Our existing strong international go-to-market presence coupled with our growing partnerships is contributing to our strong growth globally. The EMEA region grew 30% year-over-year and represented 12% of our total revenue.
APAC grew 15% year-over-year and represented the remaining 6%. Moving to our business unit breakdown.
Customer engagement revenues, which represented 81% of our total revenue in Q4, totaled $420 million, a 16% increase compared to the same quarter last year. CXone remains the primary growth driver of our continued top-line growth and customer engagement.
Revenues from financial crime and compliance, which represented 19% of our total revenue in Q4 and totaled $95 million, exhibited accelerated growth in each quarter of 2021 to a record of 24% growth year-over-year. NICE is well positioned financially for continued success, increasing our top-line revenue growth by expanding our market share while simultaneously reporting industry-leading profitability and a healthy cash flow from our operations.

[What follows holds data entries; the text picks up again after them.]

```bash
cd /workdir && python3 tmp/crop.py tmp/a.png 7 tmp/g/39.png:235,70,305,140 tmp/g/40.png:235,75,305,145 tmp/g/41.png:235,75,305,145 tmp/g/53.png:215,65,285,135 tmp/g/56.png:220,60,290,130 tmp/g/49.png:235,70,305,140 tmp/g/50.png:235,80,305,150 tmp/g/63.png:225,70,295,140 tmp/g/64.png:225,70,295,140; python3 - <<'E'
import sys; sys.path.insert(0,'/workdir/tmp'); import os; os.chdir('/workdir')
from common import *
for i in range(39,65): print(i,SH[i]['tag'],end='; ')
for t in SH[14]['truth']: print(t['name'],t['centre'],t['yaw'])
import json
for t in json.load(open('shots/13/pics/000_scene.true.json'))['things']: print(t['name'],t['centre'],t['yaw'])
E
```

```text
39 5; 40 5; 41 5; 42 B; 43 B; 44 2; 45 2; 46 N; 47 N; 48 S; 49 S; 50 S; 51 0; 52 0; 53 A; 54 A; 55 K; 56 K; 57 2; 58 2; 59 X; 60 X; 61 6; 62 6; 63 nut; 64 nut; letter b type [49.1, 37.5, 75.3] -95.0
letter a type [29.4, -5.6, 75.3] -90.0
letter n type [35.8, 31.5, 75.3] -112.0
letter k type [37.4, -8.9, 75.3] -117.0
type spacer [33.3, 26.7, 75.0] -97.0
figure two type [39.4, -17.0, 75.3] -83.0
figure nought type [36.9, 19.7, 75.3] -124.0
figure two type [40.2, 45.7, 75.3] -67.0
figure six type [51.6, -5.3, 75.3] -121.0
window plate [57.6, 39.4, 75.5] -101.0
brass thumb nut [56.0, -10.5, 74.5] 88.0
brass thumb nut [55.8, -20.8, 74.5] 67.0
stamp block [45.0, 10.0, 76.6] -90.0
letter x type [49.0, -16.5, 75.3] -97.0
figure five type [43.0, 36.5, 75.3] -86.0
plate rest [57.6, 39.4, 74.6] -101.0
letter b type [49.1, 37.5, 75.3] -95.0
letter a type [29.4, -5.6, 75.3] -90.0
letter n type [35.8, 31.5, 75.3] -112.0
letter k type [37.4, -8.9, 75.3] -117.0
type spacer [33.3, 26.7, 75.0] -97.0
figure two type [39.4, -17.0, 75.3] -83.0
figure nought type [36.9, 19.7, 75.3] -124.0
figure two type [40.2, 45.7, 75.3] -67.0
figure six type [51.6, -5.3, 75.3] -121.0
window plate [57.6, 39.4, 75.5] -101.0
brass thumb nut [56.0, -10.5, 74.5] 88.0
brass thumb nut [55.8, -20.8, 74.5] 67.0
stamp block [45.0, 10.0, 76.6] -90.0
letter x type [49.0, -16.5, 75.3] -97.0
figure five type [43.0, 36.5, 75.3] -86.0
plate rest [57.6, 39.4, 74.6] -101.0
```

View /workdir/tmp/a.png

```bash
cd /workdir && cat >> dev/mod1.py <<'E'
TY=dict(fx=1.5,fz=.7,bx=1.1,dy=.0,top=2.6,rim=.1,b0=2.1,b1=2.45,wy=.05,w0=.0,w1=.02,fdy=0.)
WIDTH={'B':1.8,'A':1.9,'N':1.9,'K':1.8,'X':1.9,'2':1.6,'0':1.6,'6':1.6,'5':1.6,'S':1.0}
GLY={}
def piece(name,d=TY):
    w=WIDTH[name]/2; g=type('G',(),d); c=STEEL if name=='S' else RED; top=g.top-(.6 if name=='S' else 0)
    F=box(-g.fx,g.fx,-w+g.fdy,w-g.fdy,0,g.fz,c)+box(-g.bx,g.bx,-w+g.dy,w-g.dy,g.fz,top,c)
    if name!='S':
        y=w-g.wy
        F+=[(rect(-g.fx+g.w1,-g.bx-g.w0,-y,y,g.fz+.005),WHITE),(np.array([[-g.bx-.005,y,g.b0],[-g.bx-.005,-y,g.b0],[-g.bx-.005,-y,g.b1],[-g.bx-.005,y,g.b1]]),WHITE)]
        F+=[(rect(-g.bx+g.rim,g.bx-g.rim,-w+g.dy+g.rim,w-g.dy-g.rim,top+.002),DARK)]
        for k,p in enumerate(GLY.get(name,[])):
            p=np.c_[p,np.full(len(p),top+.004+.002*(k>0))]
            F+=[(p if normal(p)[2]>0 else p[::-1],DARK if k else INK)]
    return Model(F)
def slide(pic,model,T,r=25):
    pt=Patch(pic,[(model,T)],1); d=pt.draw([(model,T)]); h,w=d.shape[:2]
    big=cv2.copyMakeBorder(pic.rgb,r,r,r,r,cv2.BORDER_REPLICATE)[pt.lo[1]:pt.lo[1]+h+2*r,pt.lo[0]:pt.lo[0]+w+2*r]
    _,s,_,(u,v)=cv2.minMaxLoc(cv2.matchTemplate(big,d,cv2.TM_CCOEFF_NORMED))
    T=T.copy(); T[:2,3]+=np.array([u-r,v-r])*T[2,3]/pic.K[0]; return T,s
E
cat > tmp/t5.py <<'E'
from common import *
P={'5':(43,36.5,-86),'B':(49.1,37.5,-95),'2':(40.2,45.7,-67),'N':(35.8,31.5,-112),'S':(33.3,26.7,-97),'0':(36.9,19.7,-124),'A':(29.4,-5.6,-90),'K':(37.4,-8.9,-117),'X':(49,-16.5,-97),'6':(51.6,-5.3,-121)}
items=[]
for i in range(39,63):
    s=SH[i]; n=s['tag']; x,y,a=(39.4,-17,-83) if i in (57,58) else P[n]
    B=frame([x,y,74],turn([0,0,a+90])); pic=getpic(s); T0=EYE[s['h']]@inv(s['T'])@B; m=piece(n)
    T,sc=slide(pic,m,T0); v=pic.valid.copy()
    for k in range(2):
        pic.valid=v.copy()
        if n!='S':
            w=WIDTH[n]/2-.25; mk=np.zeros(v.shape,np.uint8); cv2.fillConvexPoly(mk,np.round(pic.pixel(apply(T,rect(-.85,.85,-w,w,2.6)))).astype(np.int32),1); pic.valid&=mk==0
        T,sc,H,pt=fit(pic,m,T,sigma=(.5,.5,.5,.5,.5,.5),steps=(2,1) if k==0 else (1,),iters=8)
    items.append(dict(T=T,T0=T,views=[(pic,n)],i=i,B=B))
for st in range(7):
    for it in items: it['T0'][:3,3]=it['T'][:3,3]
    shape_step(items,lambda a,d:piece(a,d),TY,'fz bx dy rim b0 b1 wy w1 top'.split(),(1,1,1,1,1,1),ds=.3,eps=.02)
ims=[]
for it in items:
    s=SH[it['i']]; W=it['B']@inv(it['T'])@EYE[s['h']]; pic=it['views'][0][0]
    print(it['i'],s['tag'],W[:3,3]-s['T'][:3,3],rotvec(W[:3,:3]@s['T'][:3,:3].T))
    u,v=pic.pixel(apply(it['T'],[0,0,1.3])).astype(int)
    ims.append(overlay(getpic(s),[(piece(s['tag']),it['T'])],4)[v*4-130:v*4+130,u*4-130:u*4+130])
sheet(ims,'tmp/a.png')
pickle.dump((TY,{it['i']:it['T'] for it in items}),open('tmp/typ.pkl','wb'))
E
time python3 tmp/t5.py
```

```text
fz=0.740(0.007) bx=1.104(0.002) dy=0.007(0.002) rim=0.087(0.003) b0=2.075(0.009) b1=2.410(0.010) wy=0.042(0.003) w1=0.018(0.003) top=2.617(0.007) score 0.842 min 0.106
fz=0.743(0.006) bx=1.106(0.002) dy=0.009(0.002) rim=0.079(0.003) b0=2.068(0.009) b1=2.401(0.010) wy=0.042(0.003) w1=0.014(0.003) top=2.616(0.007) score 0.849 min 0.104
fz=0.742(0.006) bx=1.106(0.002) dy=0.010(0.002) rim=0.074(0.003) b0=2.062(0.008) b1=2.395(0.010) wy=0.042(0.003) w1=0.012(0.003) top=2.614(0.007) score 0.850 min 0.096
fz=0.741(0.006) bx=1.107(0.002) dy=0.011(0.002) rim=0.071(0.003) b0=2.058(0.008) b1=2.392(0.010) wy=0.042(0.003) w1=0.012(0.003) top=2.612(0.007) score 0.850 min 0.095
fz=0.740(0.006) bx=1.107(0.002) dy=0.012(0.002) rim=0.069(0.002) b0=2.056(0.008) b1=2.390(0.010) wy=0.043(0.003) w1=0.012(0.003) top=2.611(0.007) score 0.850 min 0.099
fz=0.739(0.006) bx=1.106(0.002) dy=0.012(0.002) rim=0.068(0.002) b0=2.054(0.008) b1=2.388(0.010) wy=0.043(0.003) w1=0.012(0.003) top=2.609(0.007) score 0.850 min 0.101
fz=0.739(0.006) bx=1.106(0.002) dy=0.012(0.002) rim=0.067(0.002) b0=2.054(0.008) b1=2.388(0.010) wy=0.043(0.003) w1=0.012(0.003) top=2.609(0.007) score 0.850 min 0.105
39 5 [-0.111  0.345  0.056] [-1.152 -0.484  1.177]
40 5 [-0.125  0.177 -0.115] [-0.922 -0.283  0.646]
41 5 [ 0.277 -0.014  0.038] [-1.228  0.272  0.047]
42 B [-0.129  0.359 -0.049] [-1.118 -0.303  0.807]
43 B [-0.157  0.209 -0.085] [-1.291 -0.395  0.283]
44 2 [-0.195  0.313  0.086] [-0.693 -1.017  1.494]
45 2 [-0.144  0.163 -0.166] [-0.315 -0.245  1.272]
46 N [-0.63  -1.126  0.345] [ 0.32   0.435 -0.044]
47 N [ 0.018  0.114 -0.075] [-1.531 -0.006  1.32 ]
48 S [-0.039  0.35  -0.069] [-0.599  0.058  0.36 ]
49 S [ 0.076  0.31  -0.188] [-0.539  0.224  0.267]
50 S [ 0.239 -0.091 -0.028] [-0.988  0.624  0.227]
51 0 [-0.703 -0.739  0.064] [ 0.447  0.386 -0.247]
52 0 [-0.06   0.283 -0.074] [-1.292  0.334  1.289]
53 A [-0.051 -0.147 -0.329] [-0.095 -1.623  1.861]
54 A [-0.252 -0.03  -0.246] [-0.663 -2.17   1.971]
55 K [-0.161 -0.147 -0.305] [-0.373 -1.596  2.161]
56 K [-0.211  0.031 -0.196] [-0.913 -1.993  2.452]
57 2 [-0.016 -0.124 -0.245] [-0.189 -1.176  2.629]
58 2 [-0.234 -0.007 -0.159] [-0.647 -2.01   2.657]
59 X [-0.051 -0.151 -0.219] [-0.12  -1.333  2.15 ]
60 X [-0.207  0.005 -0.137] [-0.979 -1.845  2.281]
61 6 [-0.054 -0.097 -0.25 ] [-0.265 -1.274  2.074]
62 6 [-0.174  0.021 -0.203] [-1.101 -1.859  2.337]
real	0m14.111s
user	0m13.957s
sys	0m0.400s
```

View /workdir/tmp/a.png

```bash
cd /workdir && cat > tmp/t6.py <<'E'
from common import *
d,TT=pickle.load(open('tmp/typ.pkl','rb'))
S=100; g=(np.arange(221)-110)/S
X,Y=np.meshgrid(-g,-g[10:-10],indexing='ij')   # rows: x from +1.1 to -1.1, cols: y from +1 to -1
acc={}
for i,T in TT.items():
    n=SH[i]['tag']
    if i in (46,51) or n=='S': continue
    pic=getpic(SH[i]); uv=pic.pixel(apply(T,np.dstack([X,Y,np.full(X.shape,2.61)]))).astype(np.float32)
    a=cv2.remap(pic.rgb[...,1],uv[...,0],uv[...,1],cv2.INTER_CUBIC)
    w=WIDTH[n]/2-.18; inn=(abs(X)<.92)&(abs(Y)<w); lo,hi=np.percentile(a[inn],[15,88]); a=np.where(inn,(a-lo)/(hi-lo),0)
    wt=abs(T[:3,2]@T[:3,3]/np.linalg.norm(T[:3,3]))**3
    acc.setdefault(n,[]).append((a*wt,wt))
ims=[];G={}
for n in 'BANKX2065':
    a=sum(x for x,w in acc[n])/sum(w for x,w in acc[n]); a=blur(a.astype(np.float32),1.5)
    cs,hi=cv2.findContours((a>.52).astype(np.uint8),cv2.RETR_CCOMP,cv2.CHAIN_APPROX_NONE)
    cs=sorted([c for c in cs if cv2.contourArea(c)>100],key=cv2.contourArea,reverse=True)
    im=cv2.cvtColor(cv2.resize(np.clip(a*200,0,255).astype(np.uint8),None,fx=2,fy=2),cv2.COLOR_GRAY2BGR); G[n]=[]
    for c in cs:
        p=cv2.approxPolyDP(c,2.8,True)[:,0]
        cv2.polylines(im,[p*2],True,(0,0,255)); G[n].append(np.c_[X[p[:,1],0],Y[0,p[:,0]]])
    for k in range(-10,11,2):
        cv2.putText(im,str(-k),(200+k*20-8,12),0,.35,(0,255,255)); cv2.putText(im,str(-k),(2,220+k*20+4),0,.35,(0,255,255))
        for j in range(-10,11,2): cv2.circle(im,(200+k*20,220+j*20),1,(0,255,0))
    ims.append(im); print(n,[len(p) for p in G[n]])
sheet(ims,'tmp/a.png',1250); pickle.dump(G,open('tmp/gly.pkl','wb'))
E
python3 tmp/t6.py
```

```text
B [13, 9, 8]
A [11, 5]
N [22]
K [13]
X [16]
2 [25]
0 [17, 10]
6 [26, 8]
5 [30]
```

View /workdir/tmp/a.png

Our gross profit grew to a record $376 million in the fourth quarter of 2021 compared to $317 million for the fourth quarter of 2020. Gross margin increased to a record 73% compared to 72.2% in Q4 last year.
The increase in gross margin in the quarter was mainly attributed to an increase of 191 basis points in the product gross margin and a 57 basis point increase in the cloud margin, which reached a record 68.2% gross margin in Q4. In Q4, operating income increased by 11% year-over-year to $146 million compared to $132 million in Q4 2020 and operating margin was 28.2%.
Earnings per share for the fourth quarter totaled a record $1.73, an increase of 7% compared to Q4 last year. We experienced another strong quarter in operating cash flow, which totaled $113 million in Q4.
Total cash and investments at the end of December totaled $1.425 billion. Our debt, net of a hedge instrument, was $532 million, resulting in net cash and investments of $893 million.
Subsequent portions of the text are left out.